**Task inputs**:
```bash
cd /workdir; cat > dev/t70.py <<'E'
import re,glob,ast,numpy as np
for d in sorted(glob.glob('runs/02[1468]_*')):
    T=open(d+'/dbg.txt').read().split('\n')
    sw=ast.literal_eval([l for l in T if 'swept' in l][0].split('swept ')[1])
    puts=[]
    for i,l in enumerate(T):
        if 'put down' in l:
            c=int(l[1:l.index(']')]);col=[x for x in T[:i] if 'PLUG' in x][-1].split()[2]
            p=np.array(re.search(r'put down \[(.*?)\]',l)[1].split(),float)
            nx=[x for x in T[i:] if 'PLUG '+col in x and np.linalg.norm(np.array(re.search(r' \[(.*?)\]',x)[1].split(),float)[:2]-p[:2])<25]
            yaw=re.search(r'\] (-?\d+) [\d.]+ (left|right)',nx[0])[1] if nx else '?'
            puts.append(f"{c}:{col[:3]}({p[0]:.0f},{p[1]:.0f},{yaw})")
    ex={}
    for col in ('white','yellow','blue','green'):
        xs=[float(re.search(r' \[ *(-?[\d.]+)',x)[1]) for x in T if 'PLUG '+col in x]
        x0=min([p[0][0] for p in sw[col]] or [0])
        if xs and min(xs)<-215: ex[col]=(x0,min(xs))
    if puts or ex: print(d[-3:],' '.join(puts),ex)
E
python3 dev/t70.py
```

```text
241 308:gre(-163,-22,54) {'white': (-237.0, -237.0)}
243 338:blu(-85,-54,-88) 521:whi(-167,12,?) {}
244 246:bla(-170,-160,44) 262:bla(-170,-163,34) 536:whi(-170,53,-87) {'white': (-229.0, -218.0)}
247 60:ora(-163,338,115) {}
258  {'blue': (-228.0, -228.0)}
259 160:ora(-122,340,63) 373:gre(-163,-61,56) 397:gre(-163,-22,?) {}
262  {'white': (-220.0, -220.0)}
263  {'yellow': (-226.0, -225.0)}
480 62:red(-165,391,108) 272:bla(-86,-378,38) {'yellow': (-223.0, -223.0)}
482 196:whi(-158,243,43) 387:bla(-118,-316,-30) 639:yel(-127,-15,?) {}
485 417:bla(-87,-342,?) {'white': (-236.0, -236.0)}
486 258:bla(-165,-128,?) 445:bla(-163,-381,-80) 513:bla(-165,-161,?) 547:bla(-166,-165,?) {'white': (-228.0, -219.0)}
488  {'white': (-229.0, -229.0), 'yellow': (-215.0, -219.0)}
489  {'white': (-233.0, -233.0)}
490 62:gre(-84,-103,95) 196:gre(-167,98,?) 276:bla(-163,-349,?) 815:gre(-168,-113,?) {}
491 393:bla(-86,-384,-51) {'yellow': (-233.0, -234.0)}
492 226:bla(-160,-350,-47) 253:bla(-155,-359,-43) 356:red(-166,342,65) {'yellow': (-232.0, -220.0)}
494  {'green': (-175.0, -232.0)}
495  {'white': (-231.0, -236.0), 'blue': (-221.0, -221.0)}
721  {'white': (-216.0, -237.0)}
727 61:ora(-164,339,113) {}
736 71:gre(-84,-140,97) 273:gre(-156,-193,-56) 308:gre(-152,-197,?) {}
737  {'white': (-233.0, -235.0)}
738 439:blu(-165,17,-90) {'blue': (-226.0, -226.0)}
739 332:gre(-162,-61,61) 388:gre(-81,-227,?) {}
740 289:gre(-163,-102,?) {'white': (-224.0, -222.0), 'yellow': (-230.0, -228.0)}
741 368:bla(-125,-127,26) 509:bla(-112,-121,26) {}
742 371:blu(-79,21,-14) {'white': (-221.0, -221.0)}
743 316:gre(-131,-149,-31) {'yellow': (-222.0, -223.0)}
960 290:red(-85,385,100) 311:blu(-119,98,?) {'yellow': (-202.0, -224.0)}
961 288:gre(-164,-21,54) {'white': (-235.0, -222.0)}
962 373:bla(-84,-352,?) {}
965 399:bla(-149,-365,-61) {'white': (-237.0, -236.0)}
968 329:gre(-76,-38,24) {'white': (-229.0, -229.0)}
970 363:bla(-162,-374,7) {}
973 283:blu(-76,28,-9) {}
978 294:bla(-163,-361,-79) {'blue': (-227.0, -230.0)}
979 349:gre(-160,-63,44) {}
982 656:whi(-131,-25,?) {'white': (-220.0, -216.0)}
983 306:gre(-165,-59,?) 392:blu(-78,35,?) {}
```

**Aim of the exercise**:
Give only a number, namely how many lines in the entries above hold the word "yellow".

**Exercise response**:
9